题目描述

You are an adventurer working for the futuristic corporation RoboCorp. Your initial skill level is an integer in the range $[1, n]$, but you don't know its exact value. Your goal is to reach a skill level of at least $n$ by completing missions for RoboCorp, but each mission costs precious robocoins.

You can choose missions of any difficulty and any positive integer duration (in hours). However, the cost depends both on the new mission's length, and on how the new mission's difficulty compares to your most recent one.

Let $x$ be the difficulty of your most recent mission. If you want to undertake a new mission of difficulty $y$ and duration $l$:

• If it is your first mission, or $y \le x$, the cost is $l$ robocoins.
• If $y > x$, the cost is $1000 + l$ robocoins.

Your skill improves only when you take on a mission whose difficulty $y$ exactly matches your current skill $s$:

• If $y = s$, then your skill increases by $l$.
• Otherwise, your skill does not change.

After each mission, you still don't know your actual skill value.

You start with $10^6$ robocoins. Find a strategy (a sequence of missions) that does not exceed your budget and guarantees your skill becomes at least $n$, no matter what your initial skill was.

输入格式

The input contains a single line with an integer $n$ ($1 \le n \le 250000$) — the target skill level (that is, by the end, your skill must be greater or equal to $n$).

输出格式

In the first line, print a single integer $k$ ($0 \le k \le 10^6$) — the number of missions you plan to complete.

Then, print $k$ lines. The $i$-th line must contain two integers $y$ and $l$ ($1 \le y, l \le 10^6$) — the difficulty and duration (in hours) of the $i$-th mission, respectively.

4

4
1 4
3 1
2 1
3 1

提示

Explanation of sample 1.

In the example, your target skill is $n = 4$. You can use the following strategy:

• Take a mission of difficulty $y = 1$ and duration $l = 4$. It's your first mission, so you pay $l = 4$ robocoins.
• Take a mission of difficulty $y = 3$ and duration $l = 1$. The previous mission had difficulty $x = 1$, so since $y > x$, you pay $l + 1000 = 1001$ robocoins.
• Take a mission of difficulty $y = 2$ and duration $l = 1$. Now $x = 3$, and since $y \le x$, you pay $l = 1$ robocoin.
• Take a mission of difficulty $y = 3$ and duration $l = 1$. Now $x = 2$, and since $y > x$, you pay $l + 1000 = 1001$ robocoins.

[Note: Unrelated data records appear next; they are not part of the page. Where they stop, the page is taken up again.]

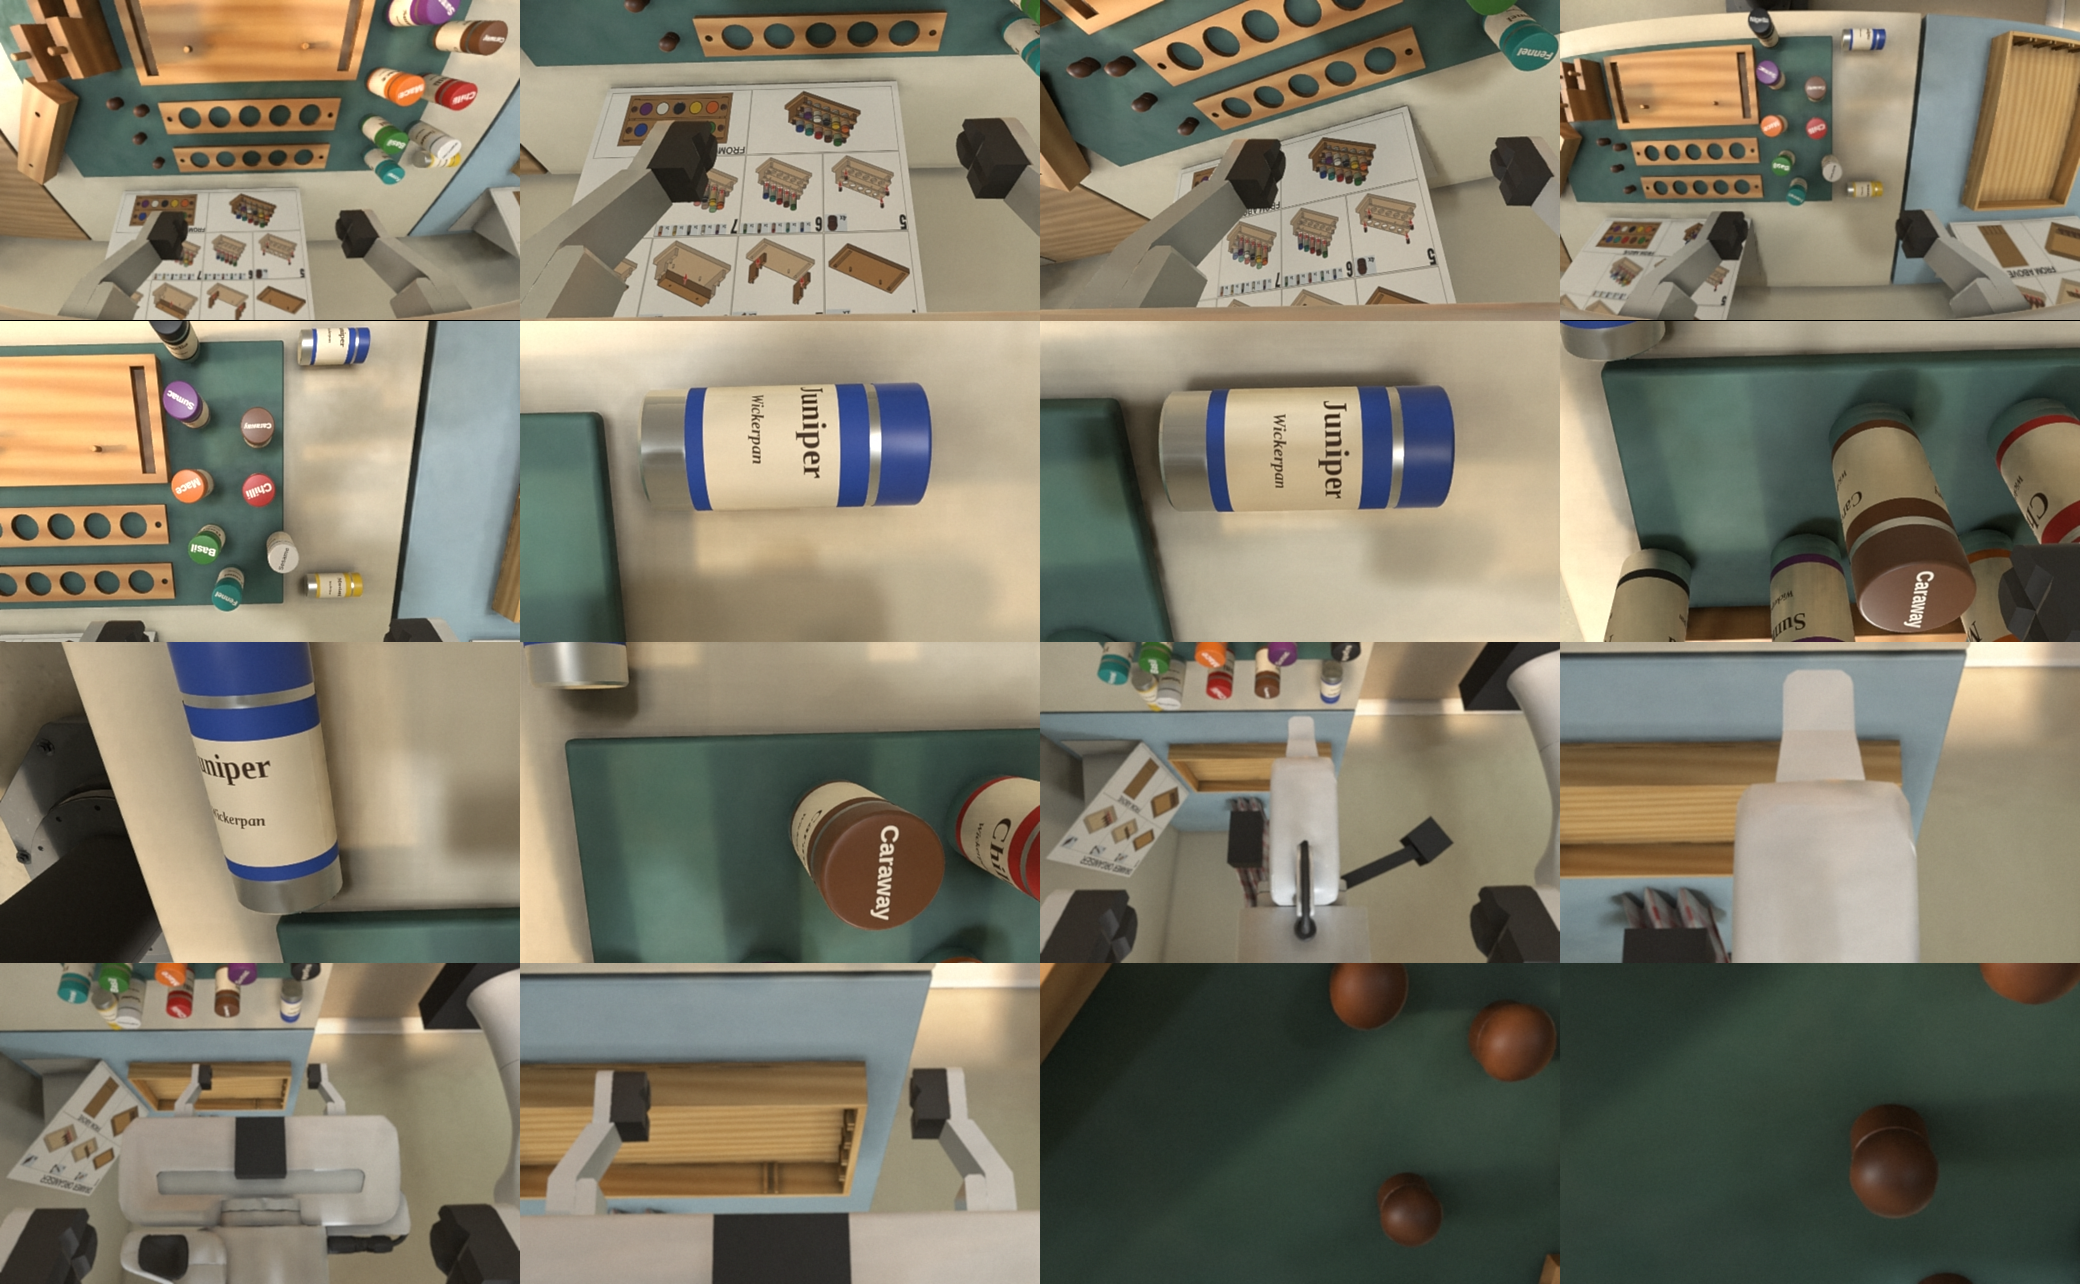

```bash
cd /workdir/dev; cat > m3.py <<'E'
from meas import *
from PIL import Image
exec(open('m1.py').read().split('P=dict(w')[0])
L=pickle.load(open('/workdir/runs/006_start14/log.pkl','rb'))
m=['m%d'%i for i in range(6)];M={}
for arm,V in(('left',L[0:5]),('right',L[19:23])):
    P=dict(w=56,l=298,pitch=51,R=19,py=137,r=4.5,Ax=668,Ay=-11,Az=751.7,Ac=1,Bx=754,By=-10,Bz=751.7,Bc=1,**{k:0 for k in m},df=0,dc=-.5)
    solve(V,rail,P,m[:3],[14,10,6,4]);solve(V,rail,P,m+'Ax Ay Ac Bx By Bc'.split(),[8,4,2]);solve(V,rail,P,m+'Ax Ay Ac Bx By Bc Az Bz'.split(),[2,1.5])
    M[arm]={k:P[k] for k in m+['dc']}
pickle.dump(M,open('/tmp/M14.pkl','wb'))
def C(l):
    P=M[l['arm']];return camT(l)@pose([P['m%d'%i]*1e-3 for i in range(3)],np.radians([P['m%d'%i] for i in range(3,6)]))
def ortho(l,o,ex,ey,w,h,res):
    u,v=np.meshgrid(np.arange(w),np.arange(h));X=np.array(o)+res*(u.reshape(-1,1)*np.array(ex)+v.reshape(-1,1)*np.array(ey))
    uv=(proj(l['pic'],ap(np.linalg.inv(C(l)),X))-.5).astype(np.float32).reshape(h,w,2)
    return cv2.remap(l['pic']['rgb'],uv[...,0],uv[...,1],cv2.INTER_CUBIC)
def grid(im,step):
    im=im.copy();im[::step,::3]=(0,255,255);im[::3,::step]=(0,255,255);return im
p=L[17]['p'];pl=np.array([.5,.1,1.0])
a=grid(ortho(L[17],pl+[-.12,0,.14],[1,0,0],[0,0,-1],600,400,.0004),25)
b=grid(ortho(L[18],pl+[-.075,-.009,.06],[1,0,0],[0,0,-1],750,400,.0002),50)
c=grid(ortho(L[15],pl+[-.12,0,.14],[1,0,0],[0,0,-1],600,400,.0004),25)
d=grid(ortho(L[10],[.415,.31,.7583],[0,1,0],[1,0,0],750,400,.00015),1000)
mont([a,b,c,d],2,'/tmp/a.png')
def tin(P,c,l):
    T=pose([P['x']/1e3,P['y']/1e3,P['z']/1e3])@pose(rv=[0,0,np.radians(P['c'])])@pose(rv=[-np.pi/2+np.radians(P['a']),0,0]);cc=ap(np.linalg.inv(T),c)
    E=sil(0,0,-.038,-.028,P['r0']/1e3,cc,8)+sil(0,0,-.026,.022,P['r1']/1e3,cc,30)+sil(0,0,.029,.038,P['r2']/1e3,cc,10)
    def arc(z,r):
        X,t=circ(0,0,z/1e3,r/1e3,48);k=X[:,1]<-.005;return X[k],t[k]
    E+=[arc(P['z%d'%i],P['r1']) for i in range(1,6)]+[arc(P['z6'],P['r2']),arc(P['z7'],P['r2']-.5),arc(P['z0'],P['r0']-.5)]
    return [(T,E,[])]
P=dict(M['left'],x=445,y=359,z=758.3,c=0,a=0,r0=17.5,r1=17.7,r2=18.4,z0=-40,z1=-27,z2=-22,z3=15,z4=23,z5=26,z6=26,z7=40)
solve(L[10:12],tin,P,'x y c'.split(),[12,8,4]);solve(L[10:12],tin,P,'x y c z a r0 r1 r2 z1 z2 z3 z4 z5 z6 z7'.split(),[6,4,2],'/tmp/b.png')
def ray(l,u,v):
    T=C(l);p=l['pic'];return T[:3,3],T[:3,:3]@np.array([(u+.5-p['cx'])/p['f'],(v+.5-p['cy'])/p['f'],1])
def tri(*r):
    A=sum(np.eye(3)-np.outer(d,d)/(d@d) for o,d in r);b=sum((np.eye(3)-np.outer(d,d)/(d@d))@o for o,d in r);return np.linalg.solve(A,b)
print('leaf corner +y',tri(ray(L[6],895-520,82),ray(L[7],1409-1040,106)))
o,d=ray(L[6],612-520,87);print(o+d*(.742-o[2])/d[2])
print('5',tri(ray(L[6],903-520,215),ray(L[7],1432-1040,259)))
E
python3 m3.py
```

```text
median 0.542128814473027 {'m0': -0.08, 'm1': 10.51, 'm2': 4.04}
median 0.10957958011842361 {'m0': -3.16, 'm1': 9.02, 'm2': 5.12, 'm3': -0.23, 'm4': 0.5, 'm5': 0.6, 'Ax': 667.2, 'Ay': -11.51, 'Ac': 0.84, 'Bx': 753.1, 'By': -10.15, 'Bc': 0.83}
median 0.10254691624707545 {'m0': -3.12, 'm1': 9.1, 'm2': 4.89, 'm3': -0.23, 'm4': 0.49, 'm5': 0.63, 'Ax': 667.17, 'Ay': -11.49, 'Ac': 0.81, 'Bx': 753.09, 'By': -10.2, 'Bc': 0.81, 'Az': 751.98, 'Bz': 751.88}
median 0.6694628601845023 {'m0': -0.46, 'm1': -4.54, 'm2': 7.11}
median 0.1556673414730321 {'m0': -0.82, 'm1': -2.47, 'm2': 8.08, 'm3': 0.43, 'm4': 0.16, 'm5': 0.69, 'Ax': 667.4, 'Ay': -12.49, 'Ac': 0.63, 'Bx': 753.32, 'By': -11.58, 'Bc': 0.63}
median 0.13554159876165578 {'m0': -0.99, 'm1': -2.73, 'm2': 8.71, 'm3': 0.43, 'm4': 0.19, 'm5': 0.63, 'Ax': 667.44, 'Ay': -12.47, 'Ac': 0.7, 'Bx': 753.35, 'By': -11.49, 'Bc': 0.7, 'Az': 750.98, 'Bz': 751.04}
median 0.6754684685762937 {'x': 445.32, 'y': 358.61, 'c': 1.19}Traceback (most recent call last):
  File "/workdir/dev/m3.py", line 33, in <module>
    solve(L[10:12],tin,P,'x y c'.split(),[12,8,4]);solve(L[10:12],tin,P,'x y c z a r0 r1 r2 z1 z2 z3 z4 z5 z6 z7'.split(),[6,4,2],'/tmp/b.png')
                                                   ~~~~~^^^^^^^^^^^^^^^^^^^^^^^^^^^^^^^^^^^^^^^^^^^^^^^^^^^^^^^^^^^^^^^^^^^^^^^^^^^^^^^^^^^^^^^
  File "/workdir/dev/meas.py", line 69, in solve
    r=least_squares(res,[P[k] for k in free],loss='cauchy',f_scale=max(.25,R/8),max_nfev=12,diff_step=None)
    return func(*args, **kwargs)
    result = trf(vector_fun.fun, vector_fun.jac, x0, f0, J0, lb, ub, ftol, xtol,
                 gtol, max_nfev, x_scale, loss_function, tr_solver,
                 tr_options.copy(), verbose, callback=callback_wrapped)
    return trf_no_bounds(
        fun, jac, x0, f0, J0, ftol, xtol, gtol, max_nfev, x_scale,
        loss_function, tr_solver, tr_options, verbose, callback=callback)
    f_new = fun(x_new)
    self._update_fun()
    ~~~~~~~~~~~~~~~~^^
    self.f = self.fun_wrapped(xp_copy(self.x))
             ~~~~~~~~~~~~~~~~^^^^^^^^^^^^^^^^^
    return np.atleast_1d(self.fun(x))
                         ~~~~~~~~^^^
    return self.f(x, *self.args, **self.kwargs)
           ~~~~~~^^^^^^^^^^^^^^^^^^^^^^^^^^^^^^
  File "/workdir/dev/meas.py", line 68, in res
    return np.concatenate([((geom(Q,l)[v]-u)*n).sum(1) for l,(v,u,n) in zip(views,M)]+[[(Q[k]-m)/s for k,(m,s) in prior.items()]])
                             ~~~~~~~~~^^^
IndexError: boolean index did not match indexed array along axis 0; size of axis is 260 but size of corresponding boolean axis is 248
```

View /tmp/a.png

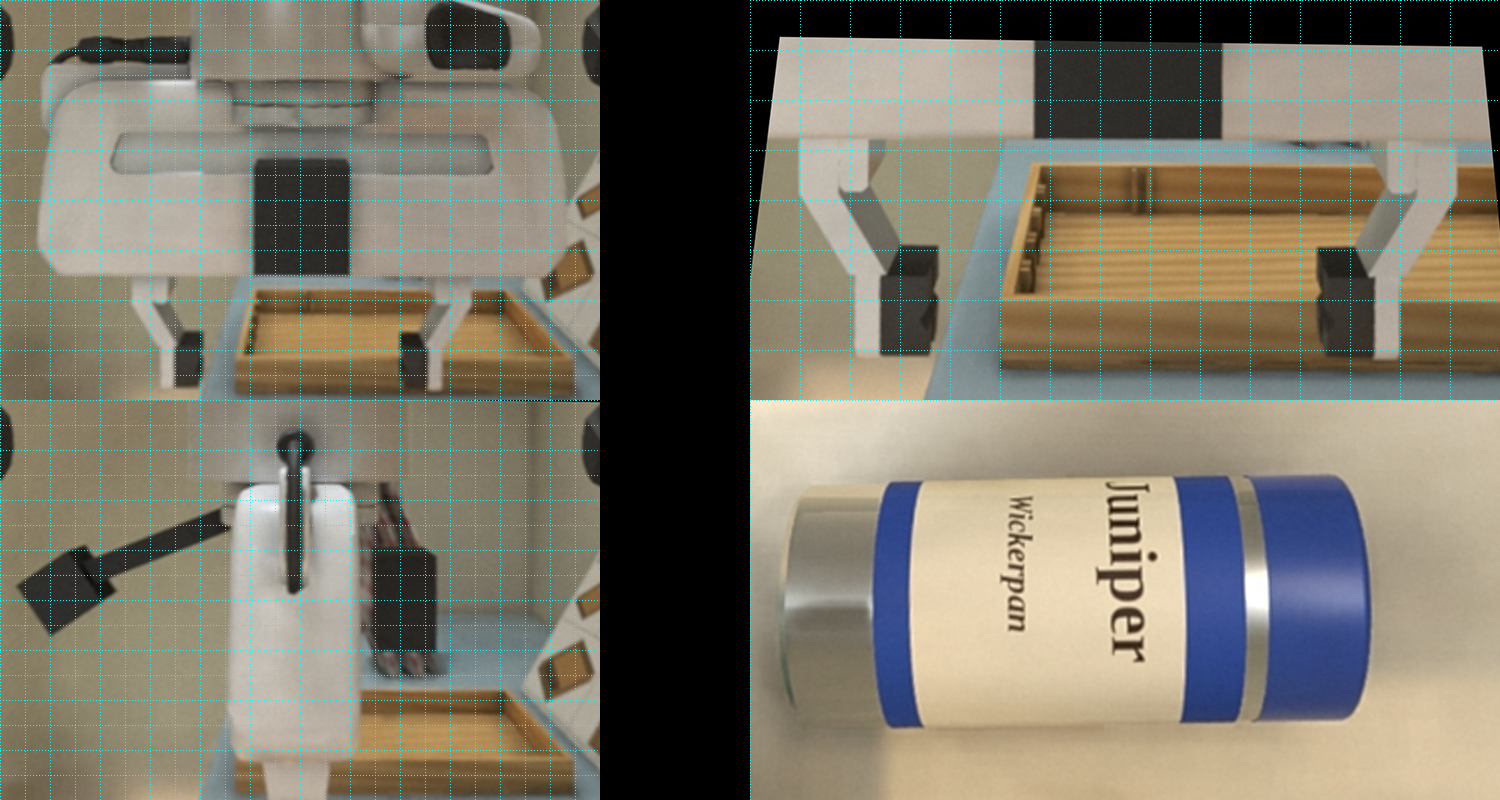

In total, you spend $2007$ robocoins, which is within your $10^6$-robocoin budget.

Now we verify that this strategy always works:

• If your initial skill was $1$, after the first mission it becomes $5$.
• If your initial skill was $2$, after the third mission it becomes $3$, and after the fourth mission it becomes $4$.
• If your initial skill was $3$, after the second mission it becomes $4$.
• If your initial skill was $4$, it stays $4$.

So no matter what your starting skill is, you end with skill $\ge n$.